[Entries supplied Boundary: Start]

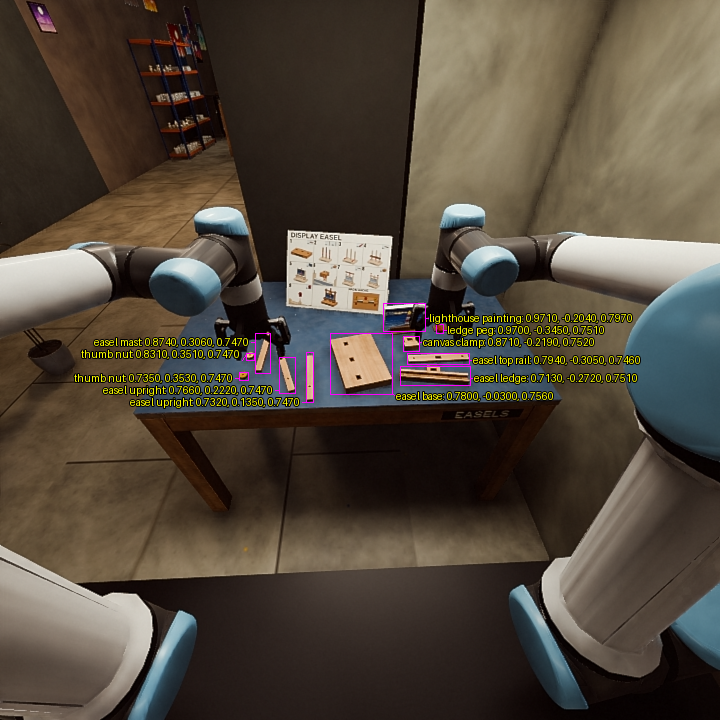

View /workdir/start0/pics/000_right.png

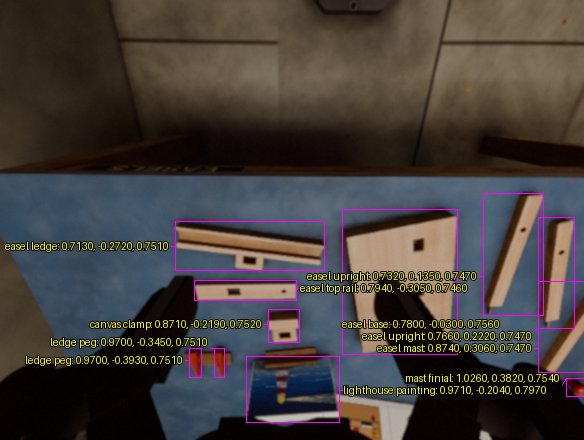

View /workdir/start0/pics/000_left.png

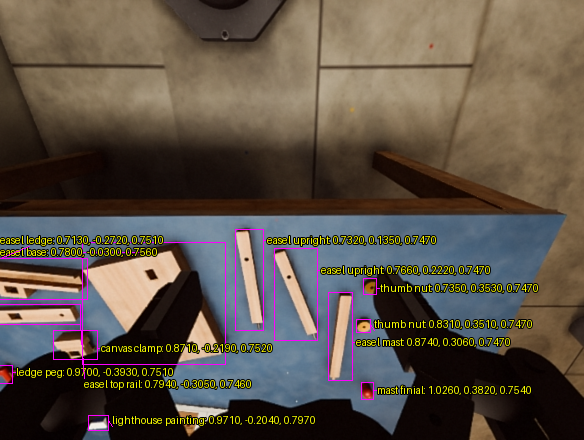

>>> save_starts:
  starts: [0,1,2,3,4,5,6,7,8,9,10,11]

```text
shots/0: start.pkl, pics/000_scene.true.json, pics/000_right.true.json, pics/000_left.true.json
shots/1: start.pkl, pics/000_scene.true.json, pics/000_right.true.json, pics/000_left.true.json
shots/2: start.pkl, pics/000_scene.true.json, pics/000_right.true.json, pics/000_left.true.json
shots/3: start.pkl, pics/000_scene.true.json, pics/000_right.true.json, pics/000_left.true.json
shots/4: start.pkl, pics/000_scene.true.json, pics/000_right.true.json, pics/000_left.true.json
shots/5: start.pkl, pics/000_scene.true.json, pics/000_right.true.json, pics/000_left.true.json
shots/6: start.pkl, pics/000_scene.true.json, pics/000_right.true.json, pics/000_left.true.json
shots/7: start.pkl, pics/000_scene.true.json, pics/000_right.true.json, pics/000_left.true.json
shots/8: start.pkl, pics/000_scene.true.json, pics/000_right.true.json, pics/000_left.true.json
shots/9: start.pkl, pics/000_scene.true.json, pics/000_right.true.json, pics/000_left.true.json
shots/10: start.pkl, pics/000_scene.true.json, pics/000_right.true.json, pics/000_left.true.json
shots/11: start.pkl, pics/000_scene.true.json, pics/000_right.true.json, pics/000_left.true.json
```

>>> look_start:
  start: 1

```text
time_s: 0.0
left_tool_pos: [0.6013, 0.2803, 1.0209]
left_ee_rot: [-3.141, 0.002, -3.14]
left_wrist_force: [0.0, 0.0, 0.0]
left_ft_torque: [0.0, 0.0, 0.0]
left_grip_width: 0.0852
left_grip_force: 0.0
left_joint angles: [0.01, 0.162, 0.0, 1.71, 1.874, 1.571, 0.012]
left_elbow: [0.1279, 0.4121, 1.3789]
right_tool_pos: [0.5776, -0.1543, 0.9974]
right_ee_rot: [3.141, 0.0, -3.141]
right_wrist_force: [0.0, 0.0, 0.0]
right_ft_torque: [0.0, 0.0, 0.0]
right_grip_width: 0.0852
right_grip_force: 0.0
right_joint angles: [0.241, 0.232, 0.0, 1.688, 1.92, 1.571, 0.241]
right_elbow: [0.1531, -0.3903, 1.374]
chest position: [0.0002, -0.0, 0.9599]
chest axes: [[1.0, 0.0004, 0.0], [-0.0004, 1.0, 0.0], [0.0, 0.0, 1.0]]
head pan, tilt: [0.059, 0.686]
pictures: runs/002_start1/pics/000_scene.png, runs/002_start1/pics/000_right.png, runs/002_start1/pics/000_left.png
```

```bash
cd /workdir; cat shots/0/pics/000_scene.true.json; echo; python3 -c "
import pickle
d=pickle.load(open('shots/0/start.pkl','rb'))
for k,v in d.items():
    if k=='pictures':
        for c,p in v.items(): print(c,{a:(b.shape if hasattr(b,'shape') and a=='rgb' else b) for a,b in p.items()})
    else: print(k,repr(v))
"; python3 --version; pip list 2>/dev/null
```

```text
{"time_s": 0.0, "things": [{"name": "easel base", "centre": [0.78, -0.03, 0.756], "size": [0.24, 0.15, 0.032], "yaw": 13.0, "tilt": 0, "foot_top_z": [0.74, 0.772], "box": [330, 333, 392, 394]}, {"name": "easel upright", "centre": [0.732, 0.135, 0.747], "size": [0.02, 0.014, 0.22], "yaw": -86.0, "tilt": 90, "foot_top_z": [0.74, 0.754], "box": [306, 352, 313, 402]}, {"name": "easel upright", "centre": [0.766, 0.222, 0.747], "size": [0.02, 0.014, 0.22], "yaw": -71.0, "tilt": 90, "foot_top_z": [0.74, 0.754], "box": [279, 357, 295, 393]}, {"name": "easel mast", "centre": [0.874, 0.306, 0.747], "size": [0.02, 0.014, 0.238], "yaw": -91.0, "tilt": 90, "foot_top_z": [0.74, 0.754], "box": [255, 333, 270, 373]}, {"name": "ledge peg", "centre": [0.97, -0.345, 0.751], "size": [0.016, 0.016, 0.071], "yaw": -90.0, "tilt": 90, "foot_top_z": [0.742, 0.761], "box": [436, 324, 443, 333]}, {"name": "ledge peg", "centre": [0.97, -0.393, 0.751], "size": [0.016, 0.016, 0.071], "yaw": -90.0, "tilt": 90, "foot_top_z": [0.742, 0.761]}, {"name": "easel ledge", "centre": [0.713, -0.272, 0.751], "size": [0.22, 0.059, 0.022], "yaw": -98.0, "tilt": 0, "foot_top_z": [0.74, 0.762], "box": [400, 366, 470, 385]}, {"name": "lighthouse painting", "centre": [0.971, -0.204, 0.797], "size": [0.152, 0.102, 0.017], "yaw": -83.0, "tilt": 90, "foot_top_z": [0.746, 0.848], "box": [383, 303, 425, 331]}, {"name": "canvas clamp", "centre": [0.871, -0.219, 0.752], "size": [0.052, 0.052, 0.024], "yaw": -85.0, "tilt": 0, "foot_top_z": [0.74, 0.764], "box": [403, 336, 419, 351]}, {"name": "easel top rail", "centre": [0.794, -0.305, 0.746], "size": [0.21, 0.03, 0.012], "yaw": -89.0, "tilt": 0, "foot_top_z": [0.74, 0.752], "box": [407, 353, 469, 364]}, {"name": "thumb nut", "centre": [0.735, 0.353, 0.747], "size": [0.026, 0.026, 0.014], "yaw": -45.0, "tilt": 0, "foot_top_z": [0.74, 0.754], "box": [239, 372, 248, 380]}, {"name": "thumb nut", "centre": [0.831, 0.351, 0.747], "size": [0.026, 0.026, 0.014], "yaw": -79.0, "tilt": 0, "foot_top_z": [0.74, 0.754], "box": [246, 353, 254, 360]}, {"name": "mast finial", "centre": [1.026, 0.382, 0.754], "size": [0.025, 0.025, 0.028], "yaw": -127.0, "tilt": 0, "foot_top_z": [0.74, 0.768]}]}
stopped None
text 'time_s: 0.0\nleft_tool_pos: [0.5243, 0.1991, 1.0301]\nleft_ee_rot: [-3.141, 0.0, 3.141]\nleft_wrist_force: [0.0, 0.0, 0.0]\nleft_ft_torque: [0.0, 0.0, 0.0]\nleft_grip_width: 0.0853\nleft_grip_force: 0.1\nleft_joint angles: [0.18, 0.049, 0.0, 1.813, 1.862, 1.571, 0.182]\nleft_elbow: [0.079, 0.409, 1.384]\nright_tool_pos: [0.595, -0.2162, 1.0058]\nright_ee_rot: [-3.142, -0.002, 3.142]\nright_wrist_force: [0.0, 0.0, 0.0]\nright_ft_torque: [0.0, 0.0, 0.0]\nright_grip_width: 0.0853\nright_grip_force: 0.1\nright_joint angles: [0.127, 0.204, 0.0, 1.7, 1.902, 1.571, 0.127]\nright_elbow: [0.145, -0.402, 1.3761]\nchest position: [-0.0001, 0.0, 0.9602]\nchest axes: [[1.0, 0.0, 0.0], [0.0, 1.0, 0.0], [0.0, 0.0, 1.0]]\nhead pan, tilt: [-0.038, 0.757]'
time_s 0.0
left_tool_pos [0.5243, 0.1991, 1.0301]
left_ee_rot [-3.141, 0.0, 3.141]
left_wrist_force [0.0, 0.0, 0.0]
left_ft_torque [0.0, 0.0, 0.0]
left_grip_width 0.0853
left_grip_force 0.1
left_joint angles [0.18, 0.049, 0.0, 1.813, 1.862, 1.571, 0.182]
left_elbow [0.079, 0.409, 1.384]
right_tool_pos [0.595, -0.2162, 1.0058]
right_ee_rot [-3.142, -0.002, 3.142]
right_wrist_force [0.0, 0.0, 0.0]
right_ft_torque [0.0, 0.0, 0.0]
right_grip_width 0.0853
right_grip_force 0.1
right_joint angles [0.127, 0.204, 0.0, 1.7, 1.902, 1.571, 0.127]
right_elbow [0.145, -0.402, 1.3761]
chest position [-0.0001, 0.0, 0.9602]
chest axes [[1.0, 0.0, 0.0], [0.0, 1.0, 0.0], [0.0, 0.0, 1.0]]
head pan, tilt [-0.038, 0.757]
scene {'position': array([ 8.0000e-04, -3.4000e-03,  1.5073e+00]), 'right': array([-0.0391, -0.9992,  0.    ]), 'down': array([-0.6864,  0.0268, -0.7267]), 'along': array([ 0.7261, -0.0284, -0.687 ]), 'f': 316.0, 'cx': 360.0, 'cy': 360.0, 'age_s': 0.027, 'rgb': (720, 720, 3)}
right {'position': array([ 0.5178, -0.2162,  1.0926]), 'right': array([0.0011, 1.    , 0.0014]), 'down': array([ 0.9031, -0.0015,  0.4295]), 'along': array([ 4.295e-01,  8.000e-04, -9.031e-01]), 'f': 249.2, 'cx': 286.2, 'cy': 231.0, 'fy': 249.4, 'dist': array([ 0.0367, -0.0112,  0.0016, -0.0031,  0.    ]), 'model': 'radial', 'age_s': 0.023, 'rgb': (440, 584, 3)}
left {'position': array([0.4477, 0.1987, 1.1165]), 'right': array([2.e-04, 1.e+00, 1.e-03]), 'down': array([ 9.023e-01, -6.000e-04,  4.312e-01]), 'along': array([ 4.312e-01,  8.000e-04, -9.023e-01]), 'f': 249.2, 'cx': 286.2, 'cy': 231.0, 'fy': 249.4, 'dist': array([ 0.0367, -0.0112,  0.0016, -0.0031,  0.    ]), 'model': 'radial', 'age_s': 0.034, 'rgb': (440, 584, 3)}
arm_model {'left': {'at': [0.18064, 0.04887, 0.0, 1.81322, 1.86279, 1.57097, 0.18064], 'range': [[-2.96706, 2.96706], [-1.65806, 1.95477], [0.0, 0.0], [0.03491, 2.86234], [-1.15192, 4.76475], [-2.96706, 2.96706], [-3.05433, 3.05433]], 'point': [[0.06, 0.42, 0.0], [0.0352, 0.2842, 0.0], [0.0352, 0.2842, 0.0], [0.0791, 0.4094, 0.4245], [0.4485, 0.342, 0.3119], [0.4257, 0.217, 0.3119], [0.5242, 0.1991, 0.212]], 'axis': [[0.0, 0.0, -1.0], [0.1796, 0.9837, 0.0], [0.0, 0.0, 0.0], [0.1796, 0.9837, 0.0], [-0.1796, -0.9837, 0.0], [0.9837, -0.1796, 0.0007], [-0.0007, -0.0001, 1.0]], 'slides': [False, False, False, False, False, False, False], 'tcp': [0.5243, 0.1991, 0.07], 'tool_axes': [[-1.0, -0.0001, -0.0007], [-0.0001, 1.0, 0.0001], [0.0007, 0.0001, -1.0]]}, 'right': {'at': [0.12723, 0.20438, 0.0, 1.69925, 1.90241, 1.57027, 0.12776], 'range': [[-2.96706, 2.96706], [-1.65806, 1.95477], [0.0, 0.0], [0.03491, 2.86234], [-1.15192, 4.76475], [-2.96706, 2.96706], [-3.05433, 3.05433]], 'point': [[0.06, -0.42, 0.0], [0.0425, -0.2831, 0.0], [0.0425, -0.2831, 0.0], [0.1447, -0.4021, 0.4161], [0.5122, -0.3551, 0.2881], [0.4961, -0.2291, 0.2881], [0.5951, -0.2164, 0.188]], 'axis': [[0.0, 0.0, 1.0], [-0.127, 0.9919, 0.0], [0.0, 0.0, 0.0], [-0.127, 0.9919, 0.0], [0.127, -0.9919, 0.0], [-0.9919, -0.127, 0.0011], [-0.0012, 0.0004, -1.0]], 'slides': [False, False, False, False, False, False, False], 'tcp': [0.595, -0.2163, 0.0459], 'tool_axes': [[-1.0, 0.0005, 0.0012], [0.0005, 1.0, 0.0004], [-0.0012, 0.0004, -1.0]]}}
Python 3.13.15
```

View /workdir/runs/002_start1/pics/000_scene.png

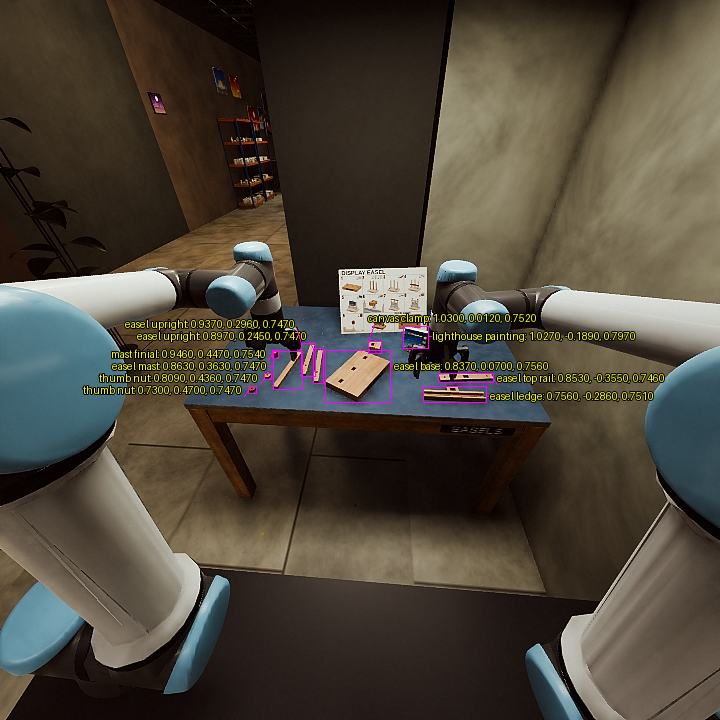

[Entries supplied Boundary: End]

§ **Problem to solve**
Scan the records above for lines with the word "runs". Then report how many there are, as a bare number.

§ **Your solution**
2